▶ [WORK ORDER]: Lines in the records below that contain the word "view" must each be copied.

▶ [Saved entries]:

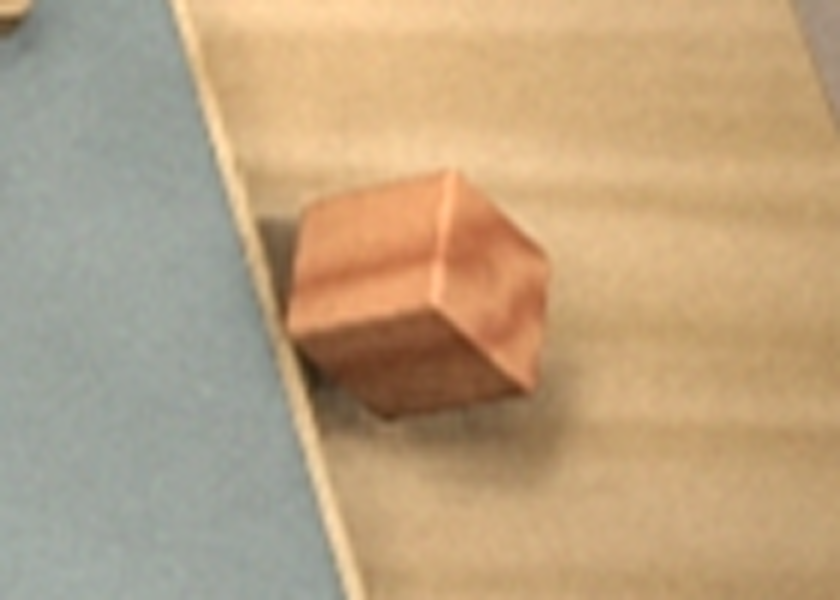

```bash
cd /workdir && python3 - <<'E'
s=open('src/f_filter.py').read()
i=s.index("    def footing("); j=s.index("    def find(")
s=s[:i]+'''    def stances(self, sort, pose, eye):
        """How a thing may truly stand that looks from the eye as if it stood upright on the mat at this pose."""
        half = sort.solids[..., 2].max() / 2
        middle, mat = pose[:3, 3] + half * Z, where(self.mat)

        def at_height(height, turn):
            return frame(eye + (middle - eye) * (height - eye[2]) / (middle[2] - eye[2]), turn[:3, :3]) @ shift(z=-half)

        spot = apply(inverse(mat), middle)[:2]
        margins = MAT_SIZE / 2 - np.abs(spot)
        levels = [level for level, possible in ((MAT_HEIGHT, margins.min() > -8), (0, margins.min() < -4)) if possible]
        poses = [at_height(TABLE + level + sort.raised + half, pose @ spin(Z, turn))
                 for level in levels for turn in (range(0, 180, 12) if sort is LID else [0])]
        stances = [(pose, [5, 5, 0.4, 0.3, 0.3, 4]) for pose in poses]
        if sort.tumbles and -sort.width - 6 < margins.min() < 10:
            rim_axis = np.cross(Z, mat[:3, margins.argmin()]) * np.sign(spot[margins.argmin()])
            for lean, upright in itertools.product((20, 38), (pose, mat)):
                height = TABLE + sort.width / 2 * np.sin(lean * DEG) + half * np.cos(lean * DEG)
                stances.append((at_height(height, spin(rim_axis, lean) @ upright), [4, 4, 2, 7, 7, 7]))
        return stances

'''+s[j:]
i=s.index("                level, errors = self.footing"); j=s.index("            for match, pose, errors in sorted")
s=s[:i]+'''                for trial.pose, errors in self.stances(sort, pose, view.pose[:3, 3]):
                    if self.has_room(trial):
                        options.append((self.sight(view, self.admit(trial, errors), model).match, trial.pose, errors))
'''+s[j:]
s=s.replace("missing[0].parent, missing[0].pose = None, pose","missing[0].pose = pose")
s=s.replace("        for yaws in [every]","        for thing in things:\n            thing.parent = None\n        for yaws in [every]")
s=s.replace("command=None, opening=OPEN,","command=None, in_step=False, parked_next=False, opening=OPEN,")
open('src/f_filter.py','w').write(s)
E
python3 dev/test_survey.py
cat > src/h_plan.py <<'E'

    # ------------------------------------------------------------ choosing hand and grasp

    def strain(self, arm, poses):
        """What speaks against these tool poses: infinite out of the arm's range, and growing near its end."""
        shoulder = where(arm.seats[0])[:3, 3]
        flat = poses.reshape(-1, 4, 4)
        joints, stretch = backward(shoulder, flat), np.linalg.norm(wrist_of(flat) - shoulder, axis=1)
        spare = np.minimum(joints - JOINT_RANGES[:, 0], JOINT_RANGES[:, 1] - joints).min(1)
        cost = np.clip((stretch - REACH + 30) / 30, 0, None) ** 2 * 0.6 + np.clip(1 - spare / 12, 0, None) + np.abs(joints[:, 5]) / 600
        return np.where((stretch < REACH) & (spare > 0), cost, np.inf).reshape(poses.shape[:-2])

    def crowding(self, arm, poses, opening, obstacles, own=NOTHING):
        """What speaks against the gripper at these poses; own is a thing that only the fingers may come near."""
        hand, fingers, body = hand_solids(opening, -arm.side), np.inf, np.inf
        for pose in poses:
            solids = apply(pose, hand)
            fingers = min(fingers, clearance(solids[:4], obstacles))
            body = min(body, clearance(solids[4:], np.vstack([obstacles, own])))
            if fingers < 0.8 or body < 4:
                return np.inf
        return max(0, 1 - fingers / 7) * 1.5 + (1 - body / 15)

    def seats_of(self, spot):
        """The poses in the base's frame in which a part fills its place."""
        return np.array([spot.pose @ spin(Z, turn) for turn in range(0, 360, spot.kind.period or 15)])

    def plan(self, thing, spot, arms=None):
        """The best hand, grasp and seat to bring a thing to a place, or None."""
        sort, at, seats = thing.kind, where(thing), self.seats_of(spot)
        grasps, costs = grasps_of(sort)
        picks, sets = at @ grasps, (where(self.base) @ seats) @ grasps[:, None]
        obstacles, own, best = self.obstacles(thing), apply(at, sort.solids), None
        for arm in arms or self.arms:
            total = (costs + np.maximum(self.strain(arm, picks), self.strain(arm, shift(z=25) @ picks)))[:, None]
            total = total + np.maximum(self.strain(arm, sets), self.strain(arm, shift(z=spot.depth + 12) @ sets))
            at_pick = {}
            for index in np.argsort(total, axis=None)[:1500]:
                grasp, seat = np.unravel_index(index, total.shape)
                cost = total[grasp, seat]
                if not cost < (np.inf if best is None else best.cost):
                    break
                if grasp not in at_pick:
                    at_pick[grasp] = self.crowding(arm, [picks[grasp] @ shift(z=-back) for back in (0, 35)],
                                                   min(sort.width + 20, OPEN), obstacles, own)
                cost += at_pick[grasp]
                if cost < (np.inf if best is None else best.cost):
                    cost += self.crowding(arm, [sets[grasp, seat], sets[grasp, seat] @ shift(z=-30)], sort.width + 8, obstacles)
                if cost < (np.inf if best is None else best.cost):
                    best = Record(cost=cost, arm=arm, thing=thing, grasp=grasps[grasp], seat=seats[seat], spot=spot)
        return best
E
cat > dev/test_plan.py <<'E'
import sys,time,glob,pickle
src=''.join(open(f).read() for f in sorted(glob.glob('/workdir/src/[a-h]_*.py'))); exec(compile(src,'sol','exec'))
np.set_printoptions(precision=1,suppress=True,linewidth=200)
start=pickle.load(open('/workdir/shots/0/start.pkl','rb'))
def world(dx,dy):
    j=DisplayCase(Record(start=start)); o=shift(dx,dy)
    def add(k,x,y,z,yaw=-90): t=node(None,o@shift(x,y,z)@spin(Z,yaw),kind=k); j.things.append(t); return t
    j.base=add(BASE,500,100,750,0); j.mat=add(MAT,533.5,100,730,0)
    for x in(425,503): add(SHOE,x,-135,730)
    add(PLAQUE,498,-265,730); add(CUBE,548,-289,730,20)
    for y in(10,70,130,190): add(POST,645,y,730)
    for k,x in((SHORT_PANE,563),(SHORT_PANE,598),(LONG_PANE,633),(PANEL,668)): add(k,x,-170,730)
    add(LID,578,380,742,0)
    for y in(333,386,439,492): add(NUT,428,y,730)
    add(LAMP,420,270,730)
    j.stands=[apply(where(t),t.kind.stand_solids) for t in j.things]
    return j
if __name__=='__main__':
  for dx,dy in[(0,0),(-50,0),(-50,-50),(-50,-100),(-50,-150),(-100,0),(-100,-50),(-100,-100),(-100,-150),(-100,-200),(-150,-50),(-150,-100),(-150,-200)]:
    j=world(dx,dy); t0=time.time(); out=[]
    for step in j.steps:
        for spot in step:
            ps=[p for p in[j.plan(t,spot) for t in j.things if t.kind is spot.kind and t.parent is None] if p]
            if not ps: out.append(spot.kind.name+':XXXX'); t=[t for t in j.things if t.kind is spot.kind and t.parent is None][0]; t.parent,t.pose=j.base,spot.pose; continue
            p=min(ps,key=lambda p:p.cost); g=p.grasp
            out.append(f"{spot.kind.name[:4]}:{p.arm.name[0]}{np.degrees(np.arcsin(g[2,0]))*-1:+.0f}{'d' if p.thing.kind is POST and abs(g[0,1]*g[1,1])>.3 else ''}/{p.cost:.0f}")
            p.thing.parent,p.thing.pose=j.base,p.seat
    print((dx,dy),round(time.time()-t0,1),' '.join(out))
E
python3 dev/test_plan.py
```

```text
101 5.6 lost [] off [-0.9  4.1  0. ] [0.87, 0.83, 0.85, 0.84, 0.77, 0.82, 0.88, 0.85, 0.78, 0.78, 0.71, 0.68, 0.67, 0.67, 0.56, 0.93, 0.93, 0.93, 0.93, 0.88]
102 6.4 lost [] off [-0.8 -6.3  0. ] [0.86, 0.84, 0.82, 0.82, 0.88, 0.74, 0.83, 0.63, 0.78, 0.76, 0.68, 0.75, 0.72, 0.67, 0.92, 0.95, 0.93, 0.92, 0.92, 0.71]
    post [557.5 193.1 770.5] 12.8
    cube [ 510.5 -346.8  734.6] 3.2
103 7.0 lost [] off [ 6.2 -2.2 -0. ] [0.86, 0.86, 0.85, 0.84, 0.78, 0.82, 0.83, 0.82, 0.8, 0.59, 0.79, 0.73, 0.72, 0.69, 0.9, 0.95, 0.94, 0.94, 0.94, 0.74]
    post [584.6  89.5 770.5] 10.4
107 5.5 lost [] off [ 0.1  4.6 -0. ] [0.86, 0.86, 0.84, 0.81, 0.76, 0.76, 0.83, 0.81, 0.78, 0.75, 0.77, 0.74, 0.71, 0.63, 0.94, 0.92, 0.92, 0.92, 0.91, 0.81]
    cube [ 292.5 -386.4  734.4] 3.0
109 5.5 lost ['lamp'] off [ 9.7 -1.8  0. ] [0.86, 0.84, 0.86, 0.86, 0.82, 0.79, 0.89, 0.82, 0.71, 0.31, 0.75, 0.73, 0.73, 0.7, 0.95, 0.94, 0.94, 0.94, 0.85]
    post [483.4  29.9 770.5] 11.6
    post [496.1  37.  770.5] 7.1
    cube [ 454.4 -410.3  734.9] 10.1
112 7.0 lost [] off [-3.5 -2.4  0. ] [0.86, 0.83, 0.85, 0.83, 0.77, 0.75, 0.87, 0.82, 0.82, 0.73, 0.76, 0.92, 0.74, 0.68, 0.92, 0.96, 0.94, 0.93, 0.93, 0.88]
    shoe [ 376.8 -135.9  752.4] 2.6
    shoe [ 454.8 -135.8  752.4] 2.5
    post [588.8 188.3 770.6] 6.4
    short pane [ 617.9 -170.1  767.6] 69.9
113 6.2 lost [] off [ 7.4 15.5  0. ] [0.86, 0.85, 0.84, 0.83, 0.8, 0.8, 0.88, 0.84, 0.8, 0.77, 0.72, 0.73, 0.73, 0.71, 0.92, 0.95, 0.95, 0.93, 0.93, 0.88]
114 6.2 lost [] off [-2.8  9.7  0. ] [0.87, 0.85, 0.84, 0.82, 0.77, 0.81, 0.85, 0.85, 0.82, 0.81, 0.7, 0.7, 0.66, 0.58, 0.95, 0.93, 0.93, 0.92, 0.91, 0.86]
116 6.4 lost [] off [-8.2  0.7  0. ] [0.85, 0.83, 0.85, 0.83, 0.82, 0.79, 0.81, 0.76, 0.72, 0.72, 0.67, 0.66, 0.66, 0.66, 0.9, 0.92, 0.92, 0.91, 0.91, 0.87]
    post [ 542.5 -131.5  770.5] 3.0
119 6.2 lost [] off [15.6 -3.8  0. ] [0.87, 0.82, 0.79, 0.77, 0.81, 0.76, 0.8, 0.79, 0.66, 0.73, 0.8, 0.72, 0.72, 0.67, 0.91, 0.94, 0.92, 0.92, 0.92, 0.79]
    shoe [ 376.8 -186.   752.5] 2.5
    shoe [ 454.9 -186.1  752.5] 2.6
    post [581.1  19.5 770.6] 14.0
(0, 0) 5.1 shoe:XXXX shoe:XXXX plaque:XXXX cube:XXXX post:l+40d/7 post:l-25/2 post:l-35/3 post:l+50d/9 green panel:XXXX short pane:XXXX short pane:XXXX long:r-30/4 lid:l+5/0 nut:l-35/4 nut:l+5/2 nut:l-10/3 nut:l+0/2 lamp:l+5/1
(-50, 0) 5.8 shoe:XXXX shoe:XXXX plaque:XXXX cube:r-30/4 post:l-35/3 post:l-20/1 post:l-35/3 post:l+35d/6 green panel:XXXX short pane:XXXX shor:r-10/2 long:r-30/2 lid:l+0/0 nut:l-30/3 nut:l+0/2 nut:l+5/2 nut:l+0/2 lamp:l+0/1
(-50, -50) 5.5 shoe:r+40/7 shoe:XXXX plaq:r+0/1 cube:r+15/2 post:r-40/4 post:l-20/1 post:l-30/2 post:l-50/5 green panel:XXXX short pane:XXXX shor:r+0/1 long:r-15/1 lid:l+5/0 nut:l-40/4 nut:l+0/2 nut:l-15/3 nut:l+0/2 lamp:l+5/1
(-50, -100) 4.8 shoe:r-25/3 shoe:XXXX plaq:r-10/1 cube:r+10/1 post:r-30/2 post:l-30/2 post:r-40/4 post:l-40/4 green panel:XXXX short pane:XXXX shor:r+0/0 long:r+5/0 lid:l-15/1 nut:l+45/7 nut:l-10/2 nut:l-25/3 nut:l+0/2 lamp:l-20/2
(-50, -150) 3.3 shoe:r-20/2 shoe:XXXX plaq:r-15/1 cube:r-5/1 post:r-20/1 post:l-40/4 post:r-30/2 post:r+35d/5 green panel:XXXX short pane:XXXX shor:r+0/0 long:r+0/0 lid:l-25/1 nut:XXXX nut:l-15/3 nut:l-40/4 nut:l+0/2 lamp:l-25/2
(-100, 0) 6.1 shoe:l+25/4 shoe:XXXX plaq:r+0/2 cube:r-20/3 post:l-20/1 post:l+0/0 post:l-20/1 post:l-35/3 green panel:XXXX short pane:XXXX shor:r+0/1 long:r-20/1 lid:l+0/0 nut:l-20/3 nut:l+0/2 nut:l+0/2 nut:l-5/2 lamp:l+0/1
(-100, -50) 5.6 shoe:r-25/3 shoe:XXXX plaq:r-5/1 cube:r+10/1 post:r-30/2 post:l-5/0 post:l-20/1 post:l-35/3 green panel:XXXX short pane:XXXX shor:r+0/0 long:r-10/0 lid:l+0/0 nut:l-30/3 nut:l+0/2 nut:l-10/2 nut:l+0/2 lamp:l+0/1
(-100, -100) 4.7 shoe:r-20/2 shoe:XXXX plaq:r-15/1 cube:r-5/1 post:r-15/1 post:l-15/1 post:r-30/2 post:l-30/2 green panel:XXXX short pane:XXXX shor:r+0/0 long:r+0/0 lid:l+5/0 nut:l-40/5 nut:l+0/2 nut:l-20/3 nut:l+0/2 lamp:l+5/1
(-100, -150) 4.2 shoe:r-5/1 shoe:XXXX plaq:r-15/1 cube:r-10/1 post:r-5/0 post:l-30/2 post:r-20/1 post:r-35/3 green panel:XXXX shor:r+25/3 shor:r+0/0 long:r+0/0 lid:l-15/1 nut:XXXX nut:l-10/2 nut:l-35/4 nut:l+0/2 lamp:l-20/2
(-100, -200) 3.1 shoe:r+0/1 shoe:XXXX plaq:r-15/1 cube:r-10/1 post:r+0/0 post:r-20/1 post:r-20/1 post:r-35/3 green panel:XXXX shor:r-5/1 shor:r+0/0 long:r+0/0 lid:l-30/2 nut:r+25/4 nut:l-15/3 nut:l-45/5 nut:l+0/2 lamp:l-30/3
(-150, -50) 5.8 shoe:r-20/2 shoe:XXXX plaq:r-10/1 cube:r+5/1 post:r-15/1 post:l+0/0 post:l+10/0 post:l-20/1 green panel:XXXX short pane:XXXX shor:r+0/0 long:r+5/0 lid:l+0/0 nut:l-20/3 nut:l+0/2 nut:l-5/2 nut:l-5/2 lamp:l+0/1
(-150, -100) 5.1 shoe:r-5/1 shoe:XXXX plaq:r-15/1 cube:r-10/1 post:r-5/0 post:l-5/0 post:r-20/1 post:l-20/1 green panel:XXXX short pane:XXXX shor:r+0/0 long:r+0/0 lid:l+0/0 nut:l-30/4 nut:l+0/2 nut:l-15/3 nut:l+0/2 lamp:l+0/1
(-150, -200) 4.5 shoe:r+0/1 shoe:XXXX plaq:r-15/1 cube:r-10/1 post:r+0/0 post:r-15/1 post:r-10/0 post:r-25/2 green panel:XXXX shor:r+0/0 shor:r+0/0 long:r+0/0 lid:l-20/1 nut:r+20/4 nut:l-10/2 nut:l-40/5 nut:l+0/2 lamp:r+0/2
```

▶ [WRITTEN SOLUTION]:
s=s[:i]+'''                for trial.pose, errors in self.stances(sort, pose, view.pose[:3, 3]):
                        options.append((self.sight(view, self.admit(trial, errors), model).match, trial.pose, errors))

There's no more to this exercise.